Surya Namaskar means “Sun Salutation”. Classically, Surya Namaskars were done at dawn while facing east. This is a series of 12 poses usually done at the beginning of class to warm up the muscles and joints which moves from standing, stretch arms up and back, forward fold, right foot back for lunge, down dog, plank, up dog, down dog, right leg front for lunge, left foot forward to meet right, forward fold, stretch arms up and back, return to stand.
Urdhva Mukha Svanasana – Upward Facing Dog
Vinyasa is a series of poses that are done between Downward Facing Dogs. It goes like this: Downward Facing Dog, Plank, Low Push-Up, Cobra or Upward Facing Dog, Downward Facing Dog.
Vinaysa Yoga uses the vinyasa sequence between poses or to link one major pose to another.
Virabhadrasana means Warrior Pose. It can be Warrior 1,2 or 3. Virabhadra is the name of a fierce warrior, an incarnation of Shiva, described as having a thousand heads, a thousand eyes, and a thousand feet, wielding a thousand clubs, and wearing a tiger’s skin.
Yamas are the first of the eight limbs of yoga according to Patanjali and they comprise the “shall-not” in our dealings with the external world.
Dharma also know as Sri Dharma Mittra, a living yoga master. Sri Dharma has been practicing yoga since the 1950s and has been teaching since 1967. His guru was Swami Kailashananda, also known as Yogi Gupta, who was one of the very first Yoga Master to bring Hatha Yoga to America. Sri Dharma left the Kailashananda ashram to open the Dharma Yoga Center in New York in 1975. http://www.dharmayogacenter.com/dharma/life.php
The Yoga Sutras of Patanjali – The Yoga Sutras form the theoretical and philosophical basis of Raja Yoga, and are considered to be the most organized and complete definition of that discipline. The Sutras not only provide yoga with a thorough and consistent philosophical basis, they also clarify many important esoteric concepts which are common to all traditions of Indian thought, such as karma.

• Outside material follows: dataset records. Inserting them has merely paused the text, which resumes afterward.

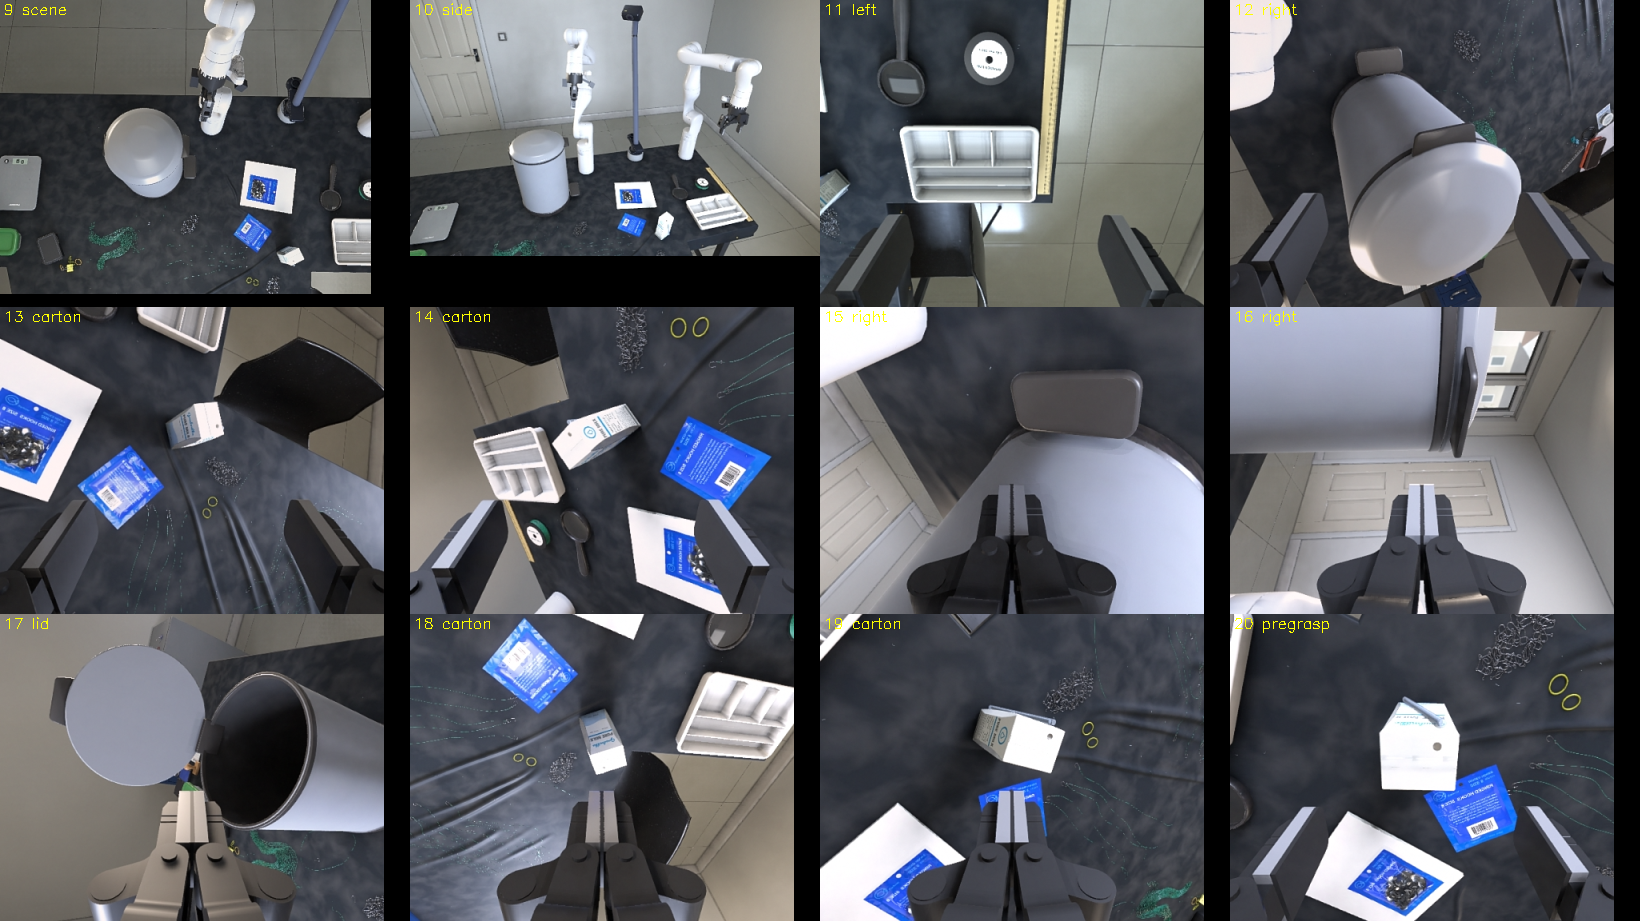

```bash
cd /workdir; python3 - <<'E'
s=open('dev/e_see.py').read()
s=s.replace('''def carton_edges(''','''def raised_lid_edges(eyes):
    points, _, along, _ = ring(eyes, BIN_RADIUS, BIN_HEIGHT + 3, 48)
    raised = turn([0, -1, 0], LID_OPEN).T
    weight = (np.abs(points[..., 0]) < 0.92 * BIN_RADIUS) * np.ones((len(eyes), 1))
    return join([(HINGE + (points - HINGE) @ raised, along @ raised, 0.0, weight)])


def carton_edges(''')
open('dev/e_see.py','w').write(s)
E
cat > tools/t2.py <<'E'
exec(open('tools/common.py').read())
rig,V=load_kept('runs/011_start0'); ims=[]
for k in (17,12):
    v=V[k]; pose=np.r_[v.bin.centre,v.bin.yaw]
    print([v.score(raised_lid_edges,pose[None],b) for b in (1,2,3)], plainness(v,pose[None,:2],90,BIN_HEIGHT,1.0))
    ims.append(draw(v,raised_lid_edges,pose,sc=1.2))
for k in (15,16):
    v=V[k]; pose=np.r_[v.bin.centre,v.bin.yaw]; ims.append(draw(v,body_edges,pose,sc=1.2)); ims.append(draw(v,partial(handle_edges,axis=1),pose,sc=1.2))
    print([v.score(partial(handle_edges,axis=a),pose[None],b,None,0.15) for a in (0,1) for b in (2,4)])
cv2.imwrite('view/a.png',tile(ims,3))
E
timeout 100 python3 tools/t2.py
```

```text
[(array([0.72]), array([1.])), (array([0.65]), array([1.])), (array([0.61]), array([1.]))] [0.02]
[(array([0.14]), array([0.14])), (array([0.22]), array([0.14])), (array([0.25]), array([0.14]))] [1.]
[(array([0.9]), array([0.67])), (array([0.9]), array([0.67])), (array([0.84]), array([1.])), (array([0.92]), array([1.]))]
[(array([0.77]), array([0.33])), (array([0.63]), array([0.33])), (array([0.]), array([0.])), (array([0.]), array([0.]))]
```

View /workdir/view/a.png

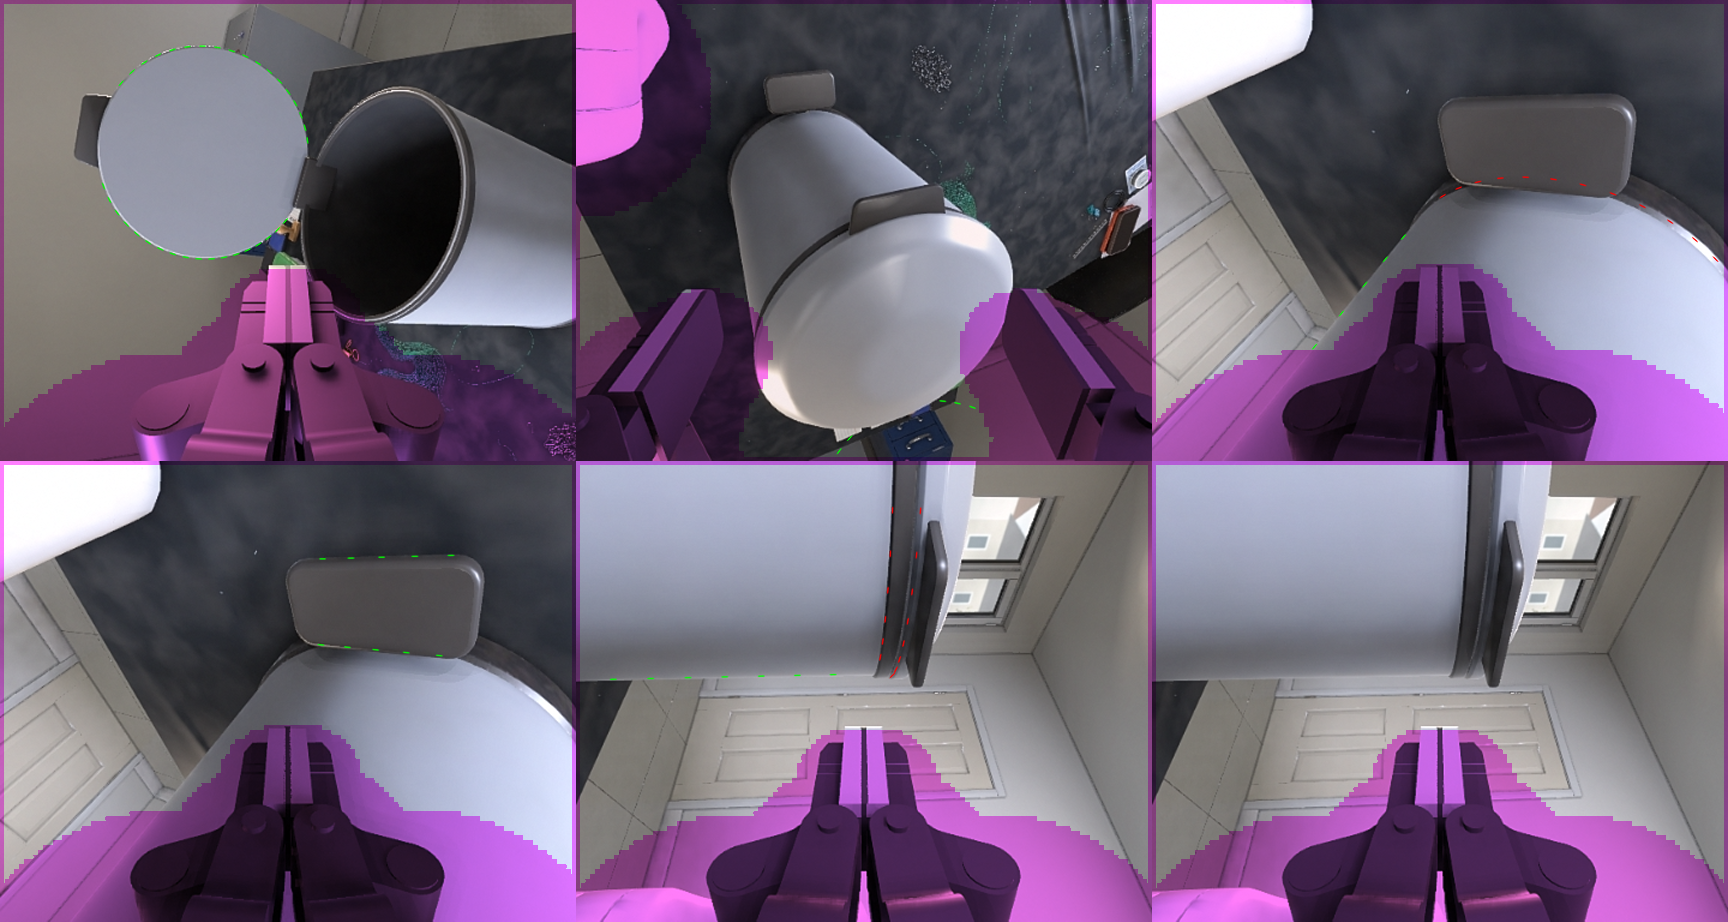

Karma is the concept of “action” or “deed”, understood as that which causes the entire cycle of cause and effect.
Shiva represents the aspect of the Supreme Being that continuously dissolves to recreate in the cyclic process of creation, preservation, dissolution and recreation of the universe and is the third member of the Hindu Trinity, the other two being Lord Brahma and Lord Vishnu. Shiva protects the souls from pain and suffering that would be caused by a dysfunctional universe.
Vishnu is regarded as a major god in Hinduism and Indian mythology. He is thought as the preserver of the universe while two other major Hindu gods Brahma and Shiva, are regarded respectively, as the creator and destroyer of the universe.
Brahma – the equal of the other two gods in the Trimurti of Brahma, Vishnu and Shiva. He is the god of wisdom and the belief is that the four Vedas were delivered from each of his four heads.
Krishna – the Hindu deity who is worshipped as a “complete” avatar of the preserver-god, Vishnu. Krishna is often described and portrayed as a blue skinned infant or young boy playing a flute or as a youthful prince giving direction and guidance as in the Bhagavad Gita.